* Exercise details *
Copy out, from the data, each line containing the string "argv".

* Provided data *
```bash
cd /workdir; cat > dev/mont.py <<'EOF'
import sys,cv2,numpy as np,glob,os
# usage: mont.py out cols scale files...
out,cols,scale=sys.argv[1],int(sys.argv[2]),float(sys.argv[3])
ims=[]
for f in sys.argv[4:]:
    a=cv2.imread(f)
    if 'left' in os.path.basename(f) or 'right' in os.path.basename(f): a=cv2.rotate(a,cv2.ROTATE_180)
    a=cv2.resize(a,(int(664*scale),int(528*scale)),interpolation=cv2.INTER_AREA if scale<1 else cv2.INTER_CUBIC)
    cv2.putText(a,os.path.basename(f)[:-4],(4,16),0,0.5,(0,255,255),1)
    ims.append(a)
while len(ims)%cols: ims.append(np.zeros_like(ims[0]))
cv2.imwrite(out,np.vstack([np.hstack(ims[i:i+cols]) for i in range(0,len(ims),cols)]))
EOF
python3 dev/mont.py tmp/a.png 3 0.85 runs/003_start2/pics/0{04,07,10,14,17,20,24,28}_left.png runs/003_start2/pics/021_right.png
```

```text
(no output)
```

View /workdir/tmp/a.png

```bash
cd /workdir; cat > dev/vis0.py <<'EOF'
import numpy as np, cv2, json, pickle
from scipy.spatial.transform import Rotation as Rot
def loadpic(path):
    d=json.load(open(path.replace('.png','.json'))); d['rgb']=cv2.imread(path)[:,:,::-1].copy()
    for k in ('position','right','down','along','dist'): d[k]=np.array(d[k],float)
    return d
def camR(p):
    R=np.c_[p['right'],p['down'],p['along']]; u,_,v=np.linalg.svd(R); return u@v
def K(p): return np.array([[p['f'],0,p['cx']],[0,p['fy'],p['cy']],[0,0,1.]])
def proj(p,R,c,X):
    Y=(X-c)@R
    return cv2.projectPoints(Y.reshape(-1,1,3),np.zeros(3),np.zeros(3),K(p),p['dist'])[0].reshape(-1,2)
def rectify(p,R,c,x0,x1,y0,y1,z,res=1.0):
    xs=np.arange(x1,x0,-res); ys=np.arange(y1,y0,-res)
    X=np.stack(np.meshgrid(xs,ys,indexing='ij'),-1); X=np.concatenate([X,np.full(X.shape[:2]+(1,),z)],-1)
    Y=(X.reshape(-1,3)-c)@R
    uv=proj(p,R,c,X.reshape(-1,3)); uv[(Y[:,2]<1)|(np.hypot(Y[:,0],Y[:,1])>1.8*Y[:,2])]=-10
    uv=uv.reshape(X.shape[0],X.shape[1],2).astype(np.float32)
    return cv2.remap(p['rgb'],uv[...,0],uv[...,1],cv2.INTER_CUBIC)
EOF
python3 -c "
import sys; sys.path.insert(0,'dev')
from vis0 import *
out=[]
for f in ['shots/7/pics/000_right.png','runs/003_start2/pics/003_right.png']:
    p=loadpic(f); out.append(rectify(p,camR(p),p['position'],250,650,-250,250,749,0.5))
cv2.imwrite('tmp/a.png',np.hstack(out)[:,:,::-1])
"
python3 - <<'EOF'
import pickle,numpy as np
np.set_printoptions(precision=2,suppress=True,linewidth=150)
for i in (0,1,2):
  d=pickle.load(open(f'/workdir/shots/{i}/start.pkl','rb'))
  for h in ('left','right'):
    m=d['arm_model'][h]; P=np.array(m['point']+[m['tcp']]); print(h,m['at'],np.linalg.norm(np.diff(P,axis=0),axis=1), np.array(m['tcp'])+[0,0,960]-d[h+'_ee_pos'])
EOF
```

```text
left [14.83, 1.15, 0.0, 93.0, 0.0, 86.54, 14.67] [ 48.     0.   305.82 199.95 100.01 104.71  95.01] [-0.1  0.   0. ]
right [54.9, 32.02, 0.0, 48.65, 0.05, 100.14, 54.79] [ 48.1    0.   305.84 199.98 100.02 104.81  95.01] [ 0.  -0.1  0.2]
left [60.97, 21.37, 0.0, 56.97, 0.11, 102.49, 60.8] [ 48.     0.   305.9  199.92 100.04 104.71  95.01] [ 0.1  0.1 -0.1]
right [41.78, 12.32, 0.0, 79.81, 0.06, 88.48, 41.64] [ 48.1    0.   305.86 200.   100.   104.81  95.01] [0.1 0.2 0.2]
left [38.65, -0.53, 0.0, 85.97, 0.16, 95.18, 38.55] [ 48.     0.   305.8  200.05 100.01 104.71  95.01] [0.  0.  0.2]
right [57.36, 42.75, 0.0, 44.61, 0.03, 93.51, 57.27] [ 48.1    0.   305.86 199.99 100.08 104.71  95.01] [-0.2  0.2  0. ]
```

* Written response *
out,cols,scale=sys.argv[1],int(sys.argv[2]),float(sys.argv[3])
for f in sys.argv[4:]:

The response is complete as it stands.